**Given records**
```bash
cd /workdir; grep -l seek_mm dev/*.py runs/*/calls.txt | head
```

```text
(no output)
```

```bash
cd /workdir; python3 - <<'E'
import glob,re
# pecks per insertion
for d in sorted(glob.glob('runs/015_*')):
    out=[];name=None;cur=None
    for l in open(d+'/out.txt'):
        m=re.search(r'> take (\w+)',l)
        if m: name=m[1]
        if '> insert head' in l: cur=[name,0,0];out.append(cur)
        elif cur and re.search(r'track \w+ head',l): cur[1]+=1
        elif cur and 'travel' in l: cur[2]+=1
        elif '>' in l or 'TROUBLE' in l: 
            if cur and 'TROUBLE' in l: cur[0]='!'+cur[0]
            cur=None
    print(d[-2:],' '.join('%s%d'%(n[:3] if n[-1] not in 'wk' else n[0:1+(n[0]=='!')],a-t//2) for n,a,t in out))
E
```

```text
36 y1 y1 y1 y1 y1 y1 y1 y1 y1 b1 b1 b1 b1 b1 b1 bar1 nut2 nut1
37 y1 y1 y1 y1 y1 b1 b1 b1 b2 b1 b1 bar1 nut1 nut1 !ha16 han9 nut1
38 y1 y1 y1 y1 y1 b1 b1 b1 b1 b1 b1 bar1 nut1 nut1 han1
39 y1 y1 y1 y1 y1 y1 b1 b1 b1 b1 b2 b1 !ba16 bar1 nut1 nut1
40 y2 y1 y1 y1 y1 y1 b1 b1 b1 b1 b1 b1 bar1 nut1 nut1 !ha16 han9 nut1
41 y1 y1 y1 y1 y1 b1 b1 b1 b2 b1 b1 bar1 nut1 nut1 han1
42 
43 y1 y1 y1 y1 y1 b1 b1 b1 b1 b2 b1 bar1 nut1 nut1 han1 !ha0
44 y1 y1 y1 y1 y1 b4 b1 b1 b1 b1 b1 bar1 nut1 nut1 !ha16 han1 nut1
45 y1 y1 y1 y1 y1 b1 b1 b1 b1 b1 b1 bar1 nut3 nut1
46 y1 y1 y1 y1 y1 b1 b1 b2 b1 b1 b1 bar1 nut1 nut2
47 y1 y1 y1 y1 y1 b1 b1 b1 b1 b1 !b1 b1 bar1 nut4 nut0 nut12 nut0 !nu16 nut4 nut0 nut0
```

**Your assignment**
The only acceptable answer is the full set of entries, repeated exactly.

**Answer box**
```bash
cd /workdir; grep -l seek_mm dev/*.py runs/*/calls.txt | head
```

```text
(no output)
```

```bash
cd /workdir; python3 - <<'E'
import glob,re
# pecks per insertion
for d in sorted(glob.glob('runs/015_*')):
    out=[];name=None;cur=None
    for l in open(d+'/out.txt'):
        m=re.search(r'> take (\w+)',l)
        if m: name=m[1]
        if '> insert head' in l: cur=[name,0,0];out.append(cur)
        elif cur and re.search(r'track \w+ head',l): cur[1]+=1
        elif cur and 'travel' in l: cur[2]+=1
        elif '>' in l or 'TROUBLE' in l: 
            if cur and 'TROUBLE' in l: cur[0]='!'+cur[0]
            cur=None
    print(d[-2:],' '.join('%s%d'%(n[:3] if n[-1] not in 'wk' else n[0:1+(n[0]=='!')],a-t//2) for n,a,t in out))
E
```

```text
36 y1 y1 y1 y1 y1 y1 y1 y1 y1 b1 b1 b1 b1 b1 b1 bar1 nut2 nut1
37 y1 y1 y1 y1 y1 b1 b1 b1 b2 b1 b1 bar1 nut1 nut1 !ha16 han9 nut1
38 y1 y1 y1 y1 y1 b1 b1 b1 b1 b1 b1 bar1 nut1 nut1 han1
39 y1 y1 y1 y1 y1 y1 b1 b1 b1 b1 b2 b1 !ba16 bar1 nut1 nut1
40 y2 y1 y1 y1 y1 y1 b1 b1 b1 b1 b1 b1 bar1 nut1 nut1 !ha16 han9 nut1
41 y1 y1 y1 y1 y1 b1 b1 b1 b2 b1 b1 bar1 nut1 nut1 han1
42 
43 y1 y1 y1 y1 y1 b1 b1 b1 b1 b2 b1 bar1 nut1 nut1 han1 !ha0
44 y1 y1 y1 y1 y1 b4 b1 b1 b1 b1 b1 bar1 nut1 nut1 !ha16 han1 nut1
45 y1 y1 y1 y1 y1 b1 b1 b1 b1 b1 b1 bar1 nut3 nut1
46 y1 y1 y1 y1 y1 b1 b1 b2 b1 b1 b1 bar1 nut1 nut2
47 y1 y1 y1 y1 y1 b1 b1 b1 b1 b1 !b1 b1 bar1 nut4 nut0 nut12 nut0 !nu16 nut4 nut0 nut0
```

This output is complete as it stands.